Finalmente, el tema del otro y de “lo otro” resuena en las diversas formas de la dualidad. El relato del siglo XIX, a pesar de su america­nismo teórico, recoge la concepción eurocéntrica que vio en América, desde el llamado “Descubrimiento”, lo inferior, incluso lo no humano. Recordemos que los europeos llaman a los habitantes del Nuevo Mundo indígenas o naturales, es decir “no hombres”, u hombres “naturalizados”. Echeverría, Sarmiento, etc., concibieron, también, al gaucho, al indio, al pueblo, como entes naturales, “como una raza irredenta”.

El relato del siglo XX, rusonianamente, concibió a América, en oposición a lo anterior, como naturaleza o mito salvador.

Los nuevos cuentistas descubren que el otro, siempre censurado, ha pasado a ser en Occidente la mujer, las minorías étnicas, los locos, los inadaptados al pragmatismo de la modernidad, y esencialmente descubren, como ya lo hizo el gran Borges, que yo es el otro (“Borges y yo”).

El cuento romántico realista

ESTEBAN ECHEVERRÍA

Argentino (1805-1851)

La crítica lo considera el iniciador del romanticismo en Hispanoamé­rica. Su estadía en Francia, entre 1825 y 1830, lo pone en contacto con los más relevantes románticos franceses: Victor Hugo, Lamarti­ne, Musset, Chateaubriand. También le seduce en Europa el pensa­miento filosófico de Vico y Herder, que le va a proporcionar la base teórica para su contradictoria propuesta de un “americanismo litera­rio”. Decimos contradictorio, porque Echeverría, al mismo tiempo que afirma que la literatura debe ser reflejo del paisaje y de las costumbres latinoamericanas, denuncia el carácter bárbaro de ellos y propone su redención, a través de lo que Hernán Vidal llama “el difusionismo” de la cultura europea en los espacios primitivos del continente americano. Americanismo que deviene en europeísmo.

A pesar que Echeverría publicó varios textos poéticos, Elvira o la novia del Plata (1832), Los consuelos (1834), Rimas (1837), donde se encuentra su más conocido poema, “La cautiva”, y un libro de ensayo, El dogma socialista, que recoge el ideario de “la joven genera­ción argentina”, asociación que él encabezaba, su obra más perdura­ble ha resultado ser el relato “El Matadero”, publicado en forma póstuma en 1871.

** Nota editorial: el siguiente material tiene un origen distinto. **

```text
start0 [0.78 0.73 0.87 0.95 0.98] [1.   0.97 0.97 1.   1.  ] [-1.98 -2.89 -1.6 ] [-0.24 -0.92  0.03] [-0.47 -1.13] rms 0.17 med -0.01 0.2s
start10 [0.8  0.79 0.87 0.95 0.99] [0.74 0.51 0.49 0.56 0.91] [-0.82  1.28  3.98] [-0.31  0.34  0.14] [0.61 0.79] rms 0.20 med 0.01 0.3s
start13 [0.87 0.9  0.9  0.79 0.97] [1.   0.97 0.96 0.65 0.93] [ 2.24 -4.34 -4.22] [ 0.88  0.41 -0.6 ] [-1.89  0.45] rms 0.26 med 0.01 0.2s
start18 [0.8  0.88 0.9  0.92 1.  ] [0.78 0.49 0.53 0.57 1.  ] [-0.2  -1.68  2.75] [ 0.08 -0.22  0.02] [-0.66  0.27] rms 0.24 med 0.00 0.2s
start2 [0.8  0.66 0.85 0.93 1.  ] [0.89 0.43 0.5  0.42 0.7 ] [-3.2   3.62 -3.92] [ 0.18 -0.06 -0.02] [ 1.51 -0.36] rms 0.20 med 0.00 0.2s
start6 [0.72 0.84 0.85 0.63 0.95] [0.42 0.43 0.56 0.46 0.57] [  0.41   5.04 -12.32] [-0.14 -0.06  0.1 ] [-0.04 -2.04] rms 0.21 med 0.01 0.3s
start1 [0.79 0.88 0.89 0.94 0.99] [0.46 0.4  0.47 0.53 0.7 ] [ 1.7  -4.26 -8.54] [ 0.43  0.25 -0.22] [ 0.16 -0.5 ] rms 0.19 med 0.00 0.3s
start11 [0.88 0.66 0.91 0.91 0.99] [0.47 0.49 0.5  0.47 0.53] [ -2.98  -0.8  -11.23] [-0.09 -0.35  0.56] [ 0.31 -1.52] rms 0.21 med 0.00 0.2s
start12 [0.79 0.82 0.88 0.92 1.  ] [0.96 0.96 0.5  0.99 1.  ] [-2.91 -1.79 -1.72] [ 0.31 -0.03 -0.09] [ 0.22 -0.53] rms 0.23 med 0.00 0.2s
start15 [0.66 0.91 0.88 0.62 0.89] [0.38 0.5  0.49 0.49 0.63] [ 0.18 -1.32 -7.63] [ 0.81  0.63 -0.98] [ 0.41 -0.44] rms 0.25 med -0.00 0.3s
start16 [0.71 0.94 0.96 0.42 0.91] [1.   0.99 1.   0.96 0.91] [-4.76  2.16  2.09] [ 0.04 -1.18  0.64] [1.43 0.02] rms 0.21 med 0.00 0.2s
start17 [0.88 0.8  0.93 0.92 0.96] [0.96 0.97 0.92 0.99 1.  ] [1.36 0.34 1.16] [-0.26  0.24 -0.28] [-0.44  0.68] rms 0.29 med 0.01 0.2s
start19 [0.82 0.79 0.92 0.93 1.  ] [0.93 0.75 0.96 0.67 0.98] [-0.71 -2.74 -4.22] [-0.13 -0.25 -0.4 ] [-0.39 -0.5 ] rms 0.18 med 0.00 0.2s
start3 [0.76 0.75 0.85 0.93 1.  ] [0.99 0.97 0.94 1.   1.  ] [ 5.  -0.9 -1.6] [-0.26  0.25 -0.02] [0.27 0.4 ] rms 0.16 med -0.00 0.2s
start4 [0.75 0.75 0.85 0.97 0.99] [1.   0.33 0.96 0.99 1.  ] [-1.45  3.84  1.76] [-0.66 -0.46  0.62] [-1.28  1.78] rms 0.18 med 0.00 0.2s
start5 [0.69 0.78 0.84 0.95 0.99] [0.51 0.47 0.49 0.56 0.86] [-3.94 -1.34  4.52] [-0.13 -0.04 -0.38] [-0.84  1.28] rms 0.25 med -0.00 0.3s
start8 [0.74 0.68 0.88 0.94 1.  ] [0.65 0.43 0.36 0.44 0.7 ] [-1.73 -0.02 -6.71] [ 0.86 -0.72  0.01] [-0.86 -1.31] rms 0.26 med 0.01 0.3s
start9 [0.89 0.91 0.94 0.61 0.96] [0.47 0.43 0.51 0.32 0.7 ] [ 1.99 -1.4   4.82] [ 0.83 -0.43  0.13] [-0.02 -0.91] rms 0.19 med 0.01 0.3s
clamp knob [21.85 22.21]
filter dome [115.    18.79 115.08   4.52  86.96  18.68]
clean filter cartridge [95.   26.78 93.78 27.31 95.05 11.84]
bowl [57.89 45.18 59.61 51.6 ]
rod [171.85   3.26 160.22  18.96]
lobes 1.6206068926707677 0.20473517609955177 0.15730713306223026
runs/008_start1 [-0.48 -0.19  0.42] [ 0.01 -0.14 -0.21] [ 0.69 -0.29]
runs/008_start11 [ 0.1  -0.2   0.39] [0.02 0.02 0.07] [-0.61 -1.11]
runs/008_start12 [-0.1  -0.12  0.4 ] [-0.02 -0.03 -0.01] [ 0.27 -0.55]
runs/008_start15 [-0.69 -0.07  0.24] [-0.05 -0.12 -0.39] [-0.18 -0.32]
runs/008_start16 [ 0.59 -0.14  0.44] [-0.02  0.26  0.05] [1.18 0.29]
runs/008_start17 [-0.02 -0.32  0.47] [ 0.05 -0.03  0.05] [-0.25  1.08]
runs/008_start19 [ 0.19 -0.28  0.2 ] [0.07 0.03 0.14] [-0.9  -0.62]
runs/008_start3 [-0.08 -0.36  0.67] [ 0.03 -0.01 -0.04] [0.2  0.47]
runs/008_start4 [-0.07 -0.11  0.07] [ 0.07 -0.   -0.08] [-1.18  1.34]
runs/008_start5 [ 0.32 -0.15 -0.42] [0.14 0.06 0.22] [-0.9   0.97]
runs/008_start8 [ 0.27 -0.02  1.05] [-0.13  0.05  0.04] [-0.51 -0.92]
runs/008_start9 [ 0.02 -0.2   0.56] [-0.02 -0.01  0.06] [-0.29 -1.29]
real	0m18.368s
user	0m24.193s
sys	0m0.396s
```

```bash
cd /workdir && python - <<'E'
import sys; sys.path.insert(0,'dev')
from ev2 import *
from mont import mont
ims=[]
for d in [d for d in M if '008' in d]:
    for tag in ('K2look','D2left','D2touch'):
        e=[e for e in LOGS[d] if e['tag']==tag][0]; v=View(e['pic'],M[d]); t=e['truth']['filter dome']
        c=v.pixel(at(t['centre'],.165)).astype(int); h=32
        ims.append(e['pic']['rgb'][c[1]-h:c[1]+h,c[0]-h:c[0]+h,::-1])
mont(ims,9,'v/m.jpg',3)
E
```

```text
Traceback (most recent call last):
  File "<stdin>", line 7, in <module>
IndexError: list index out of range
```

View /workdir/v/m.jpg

“El Matadero”, que participa de las formas del cuadro de costum­bres, del cuento y del discurso de denuncia político-social, es una suerte de alegoría de la situación de Argentina bajo la tiranía de Juan Martínez de Rosas. La sociedad se presenta dividida en víctimas y victimarios, simbólicamente en reses y carniceros, que políticamente equivalen a unitarios y federales. Se trata de un mundo en que los valores están invertidos, ya que la violencia, la delación y lo instinti­vo aparecen como valores incorporados y aceptados por la mayoría, la clase latifundista y el pueblo, con la oposición de una minoría culta, ilustrada y europeizante, representada por el joven unitario del relato. El grito, lema e insulto rosista: “mueran los salvajes unita­rios”, representa esta situación de violencia e inversión; los bárbaros llaman salvajes a los civilizados.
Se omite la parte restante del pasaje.